Wabicha dikembangkan oleh seorang
pedagang sukses dari kota Sakai bernama Takeno
Shōō dan disempurnakan oleh murid (deshi)
yang bernama Sen
no Rikyū di zaman Azuchi Momoyama. Wabicha ala Rikyū menjadi populer
di kalangan samurai dan melahirkan murid-murid terkenal seperti Gamō
Ujisato, Hosokawa
Tadaoki, Makimura
Hyōbu, Seta
Kamon, Furuta
Shigeteru, Shigeyama
Kenmotsu, Takayama
Ukon, Rikyū
Shichitetsu.
Selain itu, dari aliran Wabicha berkembang menjadi aliran-aliran baru yang
dipimpin oleh daimyo yang piawai dalam upacara minum teh seperti Kobori
Masakazu, Katagiri
Sekijū dan Oda
Uraku. Sampai
saat ini masih ada sebutan Bukesadō untuk upacara minum teh gaya
kalangan samurai dan Daimyōcha untuk upacara minum teh gaya daimyō.
Sampai di awal zaman Edo, ahli upacara minum teh sebagian besar terdiri dari
kalangan terbatas seperti daimyo dan pedagang yang sangat kaya. Memasuki
pertengahan zaman Edo, penduduk kota yang sudah sukses secara ekonomi dan
membentuk kalangan menengah atas secara beramai-ramai menjadi peminat upacara
minum teh.
Kalangan penduduk kota yang berminat
mempelajari upacara minum teh disambut dengan tangan terbuka oleh aliran Sansenke (tiga aliran Senke: Omotesenke, Urasenke dan Mushanokōjisenke) dan pecahan aliran Senke.
Kepopuleran upacara minum teh
menyebabkan jumlah murid menjadi semakin banyak sehingga perlu diatur dengan
suatu sistem. Iemoto
seido adalah
peraturan yang lahir dari kebutuhan mengatur hirarki antara guru dan murid
dalam seni tradisional Jepang.
Joshinsai (guru generasi ke-7 aliran Omotesenke) dan Yūgensai (guru generasi ke-8 aliran Urasenke) dan murid senior Joshinsai yang
bernama Kawakami
Fuhaku (Edosenke generasi pertama) kemudian
memperkenalkan metode baru belajar upacara minum teh yang disebut Shichijishiki. Upacara minum teh dapat dipelajari
oleh banyak murid secara bersama-sama dengan metode Shichijishiki.

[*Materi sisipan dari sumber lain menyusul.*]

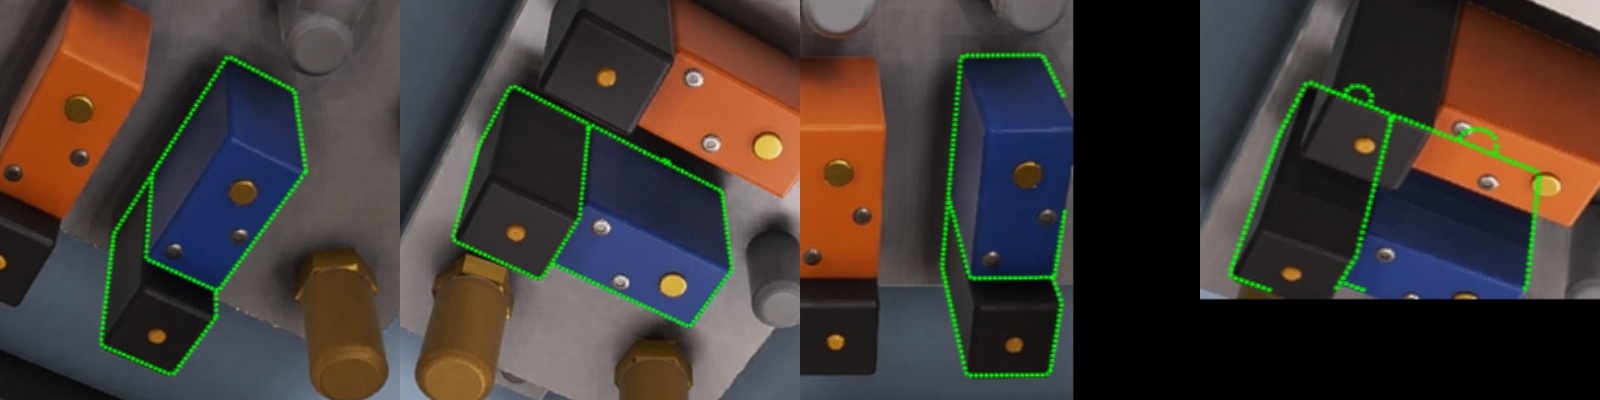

Berbagai aliran upacara minum teh
berusaha menarik minat semua orang untuk belajar upacara minum teh, sehingga upacara
minum teh makin populer di seluruh Jepang. Upacara minum teh yang semakin
populer di kalangan rakyat juga berdampak buruk terhadap upacara minum teh yang
mulai dilakukan tidak secara serius seperti sedang bermain-main.
Sebagian guru upacara minum teh
berusaha mencegah kemunduran dalam upacara minum teh dengan menekankan
pentingnya nilai spiritual dalam upacara minum teh. Pada waktu itu, kuil Daitokuji yang merupakan kuil sekte Rinzai berperan penting dalam
memperkenalkan nilai spiritual upacara minum teh sekaligus melahirkan prinsip Wakeiseijaku yang berasal dari upacara minum teh
aliran Rikyū.
Di akhir Keshogunan Tokugawa, Ii
Naosuke
menyempurnakan prinsip Ichigo
ichie (satu kehidupan
satu kesempatan). Pada masa ini, upacara minum teh yang sekarang dikenal
sebagai sadō berhasil disempurnakan dengan penambahan prosedur
sistematis yang riil seperti otemae (teknik persiapan, penyeduhan,
penyajian teh) dan masing-masing aliran menetapkan gaya serta dasar filosofi
yang bersifat abstrak.
Memasuki akhir zaman Edo, upacara minum teh yang menggunakan matcha yang disempurnakan kalangan samurai
menjadi tidak populer di kalangan masyarakat karena tata krama yang kaku.
Masyarakat umumnya menginginkan upacara minum teh yang bisa dinikmati dengan
lebih santai. Pada waktu itu, orang mulai menaruh perhatian pada teh sencha yang biasa dinikmati sehari-hari.
Upacara minum teh yang menggunakan sencha juga mulai diinginkan orang
banyak. Berdasarkan permintaan orang banyak, pendeta Baisaō yang dikenal juga
sebagai Kō
Yūgai
menciptakan aliran upacara minum teh dengan sencha (Senchadō) yang menjadi mapan dan populer di
kalangan sastrawan.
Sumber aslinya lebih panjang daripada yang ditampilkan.